By the late nineteenth century, America had become the most laissez-faire country in the world. During this period, real wages increased. More importantly, breakthrough technologies changed the world. These include the telephone, AC electricity, the electric light and the mass produced automobile. The increased productivity was met with hostility despite rising real wages.
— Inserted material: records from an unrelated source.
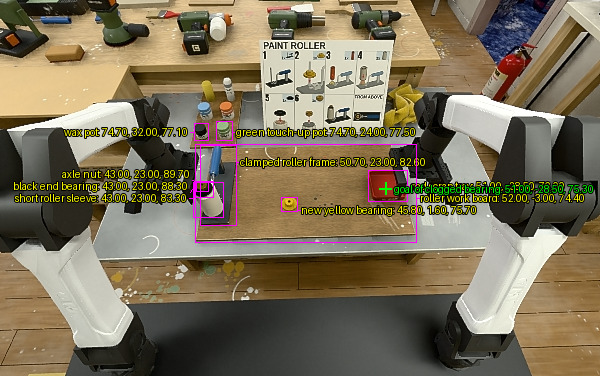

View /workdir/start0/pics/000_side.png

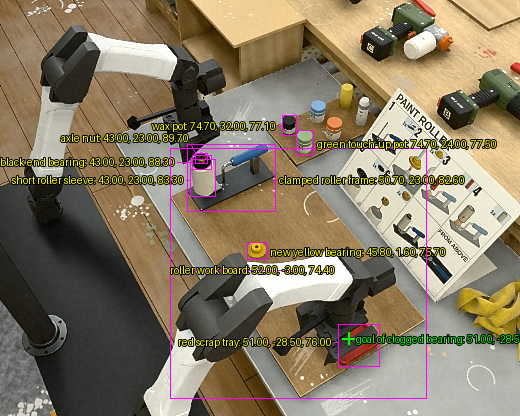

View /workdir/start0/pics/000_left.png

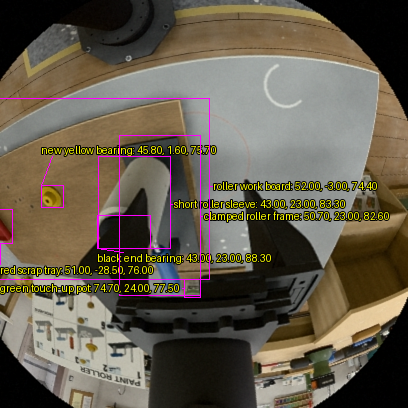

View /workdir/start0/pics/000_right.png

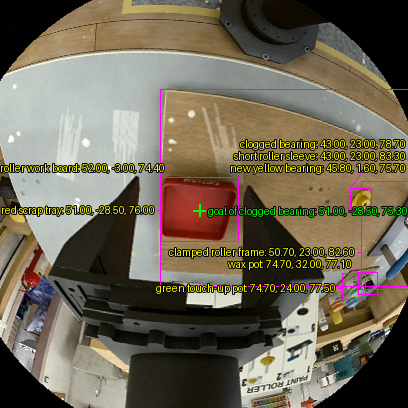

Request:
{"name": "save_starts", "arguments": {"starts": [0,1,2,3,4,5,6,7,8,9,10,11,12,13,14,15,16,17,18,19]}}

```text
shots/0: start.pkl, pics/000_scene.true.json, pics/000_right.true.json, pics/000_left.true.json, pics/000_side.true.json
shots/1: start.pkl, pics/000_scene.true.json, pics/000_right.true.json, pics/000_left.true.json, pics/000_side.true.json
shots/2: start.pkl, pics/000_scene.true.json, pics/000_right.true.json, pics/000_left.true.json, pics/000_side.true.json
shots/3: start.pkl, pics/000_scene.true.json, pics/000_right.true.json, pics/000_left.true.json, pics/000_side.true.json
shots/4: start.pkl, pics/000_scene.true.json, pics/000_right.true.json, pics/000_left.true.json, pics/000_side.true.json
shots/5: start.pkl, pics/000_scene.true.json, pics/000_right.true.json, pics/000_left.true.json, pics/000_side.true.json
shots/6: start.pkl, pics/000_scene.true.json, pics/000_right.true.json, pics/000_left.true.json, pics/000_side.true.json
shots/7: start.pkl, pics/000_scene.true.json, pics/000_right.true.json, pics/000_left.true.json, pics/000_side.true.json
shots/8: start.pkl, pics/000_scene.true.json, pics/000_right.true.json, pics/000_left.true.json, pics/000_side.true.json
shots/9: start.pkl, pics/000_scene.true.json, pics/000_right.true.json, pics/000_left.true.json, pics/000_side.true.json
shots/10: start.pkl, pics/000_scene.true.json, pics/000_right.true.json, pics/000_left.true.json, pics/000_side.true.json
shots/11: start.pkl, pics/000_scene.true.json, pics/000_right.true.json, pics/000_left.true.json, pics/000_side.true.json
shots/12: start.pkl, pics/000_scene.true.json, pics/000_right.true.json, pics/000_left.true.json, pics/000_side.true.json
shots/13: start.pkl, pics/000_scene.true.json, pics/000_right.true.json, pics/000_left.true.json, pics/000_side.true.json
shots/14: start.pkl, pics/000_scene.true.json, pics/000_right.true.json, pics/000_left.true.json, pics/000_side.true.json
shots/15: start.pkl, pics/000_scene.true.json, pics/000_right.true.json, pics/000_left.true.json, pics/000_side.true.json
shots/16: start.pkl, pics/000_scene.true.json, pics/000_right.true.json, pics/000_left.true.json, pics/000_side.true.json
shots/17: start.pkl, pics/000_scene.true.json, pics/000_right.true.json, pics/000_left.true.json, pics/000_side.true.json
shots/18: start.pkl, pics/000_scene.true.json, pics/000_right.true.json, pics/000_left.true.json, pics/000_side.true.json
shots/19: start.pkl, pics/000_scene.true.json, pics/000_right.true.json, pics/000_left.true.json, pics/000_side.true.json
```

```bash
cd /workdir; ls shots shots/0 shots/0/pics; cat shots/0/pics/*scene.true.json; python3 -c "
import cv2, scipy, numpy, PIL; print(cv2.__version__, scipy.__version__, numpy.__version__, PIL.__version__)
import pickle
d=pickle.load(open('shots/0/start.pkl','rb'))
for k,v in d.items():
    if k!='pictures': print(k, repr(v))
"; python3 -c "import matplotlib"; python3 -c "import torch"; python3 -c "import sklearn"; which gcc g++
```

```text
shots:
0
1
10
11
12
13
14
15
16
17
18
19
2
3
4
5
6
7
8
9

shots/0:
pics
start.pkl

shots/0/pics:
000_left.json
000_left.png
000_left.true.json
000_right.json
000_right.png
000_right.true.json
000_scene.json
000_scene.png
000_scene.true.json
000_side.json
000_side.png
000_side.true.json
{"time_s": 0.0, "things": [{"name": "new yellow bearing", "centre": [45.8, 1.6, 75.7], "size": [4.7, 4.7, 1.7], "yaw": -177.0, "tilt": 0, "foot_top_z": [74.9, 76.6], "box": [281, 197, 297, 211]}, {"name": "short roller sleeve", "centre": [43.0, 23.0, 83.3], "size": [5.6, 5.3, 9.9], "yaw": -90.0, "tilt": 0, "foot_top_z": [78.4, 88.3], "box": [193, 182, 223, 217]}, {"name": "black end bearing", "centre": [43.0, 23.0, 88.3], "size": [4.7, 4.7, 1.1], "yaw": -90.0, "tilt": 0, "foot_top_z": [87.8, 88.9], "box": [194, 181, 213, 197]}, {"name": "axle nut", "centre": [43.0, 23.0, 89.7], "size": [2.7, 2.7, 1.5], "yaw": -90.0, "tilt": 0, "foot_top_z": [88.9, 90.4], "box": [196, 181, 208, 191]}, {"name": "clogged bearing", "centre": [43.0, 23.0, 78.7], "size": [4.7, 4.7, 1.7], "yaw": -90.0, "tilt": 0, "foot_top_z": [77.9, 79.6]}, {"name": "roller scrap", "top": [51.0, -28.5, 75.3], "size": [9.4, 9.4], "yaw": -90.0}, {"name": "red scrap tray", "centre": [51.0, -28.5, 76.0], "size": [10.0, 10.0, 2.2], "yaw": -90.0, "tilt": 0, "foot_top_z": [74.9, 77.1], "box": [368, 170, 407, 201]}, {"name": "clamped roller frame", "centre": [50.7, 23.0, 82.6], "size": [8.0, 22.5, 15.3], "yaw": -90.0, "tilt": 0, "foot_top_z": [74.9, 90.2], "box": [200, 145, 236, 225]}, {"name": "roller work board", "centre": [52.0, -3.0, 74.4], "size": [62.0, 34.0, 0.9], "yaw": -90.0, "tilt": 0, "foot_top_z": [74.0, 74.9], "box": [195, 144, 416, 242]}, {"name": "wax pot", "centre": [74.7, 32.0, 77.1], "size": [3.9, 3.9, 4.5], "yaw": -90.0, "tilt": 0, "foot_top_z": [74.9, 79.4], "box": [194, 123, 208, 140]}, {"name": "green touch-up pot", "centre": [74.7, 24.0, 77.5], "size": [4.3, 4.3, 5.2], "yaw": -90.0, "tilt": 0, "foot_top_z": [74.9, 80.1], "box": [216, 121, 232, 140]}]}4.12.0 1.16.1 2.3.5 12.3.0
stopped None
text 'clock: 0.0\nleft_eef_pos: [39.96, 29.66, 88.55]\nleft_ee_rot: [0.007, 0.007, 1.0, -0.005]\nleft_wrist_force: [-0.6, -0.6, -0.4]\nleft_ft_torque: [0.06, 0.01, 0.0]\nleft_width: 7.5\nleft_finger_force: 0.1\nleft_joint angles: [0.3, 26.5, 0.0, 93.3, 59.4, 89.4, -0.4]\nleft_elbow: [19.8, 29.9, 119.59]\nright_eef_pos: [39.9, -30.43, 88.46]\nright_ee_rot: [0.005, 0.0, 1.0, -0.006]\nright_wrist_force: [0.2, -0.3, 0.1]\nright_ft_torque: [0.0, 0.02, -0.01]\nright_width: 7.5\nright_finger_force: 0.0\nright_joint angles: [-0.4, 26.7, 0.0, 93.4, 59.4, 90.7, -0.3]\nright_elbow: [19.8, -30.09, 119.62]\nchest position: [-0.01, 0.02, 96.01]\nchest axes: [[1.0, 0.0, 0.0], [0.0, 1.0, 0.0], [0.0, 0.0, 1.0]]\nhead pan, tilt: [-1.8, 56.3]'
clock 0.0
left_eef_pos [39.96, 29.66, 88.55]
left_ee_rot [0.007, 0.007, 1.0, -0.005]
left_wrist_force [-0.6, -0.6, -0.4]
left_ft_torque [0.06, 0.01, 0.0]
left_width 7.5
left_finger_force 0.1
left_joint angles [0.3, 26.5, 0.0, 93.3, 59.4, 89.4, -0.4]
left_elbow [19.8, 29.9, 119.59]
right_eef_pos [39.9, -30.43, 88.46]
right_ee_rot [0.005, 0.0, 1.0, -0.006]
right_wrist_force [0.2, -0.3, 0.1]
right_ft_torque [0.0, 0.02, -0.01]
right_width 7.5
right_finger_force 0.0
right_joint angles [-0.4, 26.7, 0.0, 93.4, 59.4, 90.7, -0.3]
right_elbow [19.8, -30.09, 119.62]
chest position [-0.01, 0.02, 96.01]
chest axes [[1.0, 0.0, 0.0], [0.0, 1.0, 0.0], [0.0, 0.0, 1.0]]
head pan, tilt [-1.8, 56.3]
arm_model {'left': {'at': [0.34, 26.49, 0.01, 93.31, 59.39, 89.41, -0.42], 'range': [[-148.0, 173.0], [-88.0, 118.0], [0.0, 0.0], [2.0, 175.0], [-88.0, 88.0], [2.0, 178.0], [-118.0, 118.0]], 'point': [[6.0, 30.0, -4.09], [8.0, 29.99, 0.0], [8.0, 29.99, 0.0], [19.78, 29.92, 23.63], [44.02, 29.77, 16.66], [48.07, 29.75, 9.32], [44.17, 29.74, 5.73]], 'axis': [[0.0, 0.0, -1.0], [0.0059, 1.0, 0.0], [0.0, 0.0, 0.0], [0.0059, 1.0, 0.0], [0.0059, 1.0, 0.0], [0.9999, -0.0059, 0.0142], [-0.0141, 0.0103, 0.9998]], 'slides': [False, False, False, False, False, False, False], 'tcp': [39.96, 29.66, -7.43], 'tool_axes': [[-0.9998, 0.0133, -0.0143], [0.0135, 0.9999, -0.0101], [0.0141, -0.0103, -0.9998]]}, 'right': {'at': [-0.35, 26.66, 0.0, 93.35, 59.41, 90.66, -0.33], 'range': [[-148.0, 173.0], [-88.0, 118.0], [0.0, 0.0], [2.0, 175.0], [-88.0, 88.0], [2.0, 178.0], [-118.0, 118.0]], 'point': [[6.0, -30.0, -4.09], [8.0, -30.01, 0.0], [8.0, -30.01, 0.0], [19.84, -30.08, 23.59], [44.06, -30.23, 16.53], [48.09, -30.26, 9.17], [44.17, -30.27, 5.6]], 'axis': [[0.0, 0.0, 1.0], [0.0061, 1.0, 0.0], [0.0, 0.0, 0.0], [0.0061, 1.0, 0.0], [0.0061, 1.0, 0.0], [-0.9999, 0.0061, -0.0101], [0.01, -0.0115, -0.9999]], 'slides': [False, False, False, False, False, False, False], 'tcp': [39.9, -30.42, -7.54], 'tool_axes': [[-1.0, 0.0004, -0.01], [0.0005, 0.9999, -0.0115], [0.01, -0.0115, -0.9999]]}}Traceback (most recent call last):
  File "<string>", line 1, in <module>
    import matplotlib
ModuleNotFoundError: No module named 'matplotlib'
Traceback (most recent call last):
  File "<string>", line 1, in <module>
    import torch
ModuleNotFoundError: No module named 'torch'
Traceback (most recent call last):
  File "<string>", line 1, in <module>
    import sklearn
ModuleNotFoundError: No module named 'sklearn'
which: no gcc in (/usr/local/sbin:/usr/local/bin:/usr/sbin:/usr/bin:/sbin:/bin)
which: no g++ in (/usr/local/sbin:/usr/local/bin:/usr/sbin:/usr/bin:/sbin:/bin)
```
In response to the public anxiety concerning the creation of large companies and naive interpretations of competition as depending upon the existence of small firms (and lack of understanding of Schumpeterian creative destruction and Hayekian coordination) the Populists and advocates of the Social Gospel as well as a range of other advocates (single taxers, socialists, etc.) pressured for increased government intervention. The Progressives, who took the Populist ideas and molded them into a French and European-style format (Weyl prferred the French Republic as a model) lacked the analytical tools to address this question. In particular, the Progressives believed that the creation of large industrial firms was a static reality; that technological and management innovation had reached its apex; and that coordination could be accomplished through "socialist calculation". All of these assumptions turned out to be untrue. However, the Progressive policies had the effect of squashing innovation. Since World War I, the pace of nineteenth century innovation has been seriously dampened. Moreover, since 1971, the unrestricted ability of the Federal Reserve Bank to expand the money supply has resulted in four things.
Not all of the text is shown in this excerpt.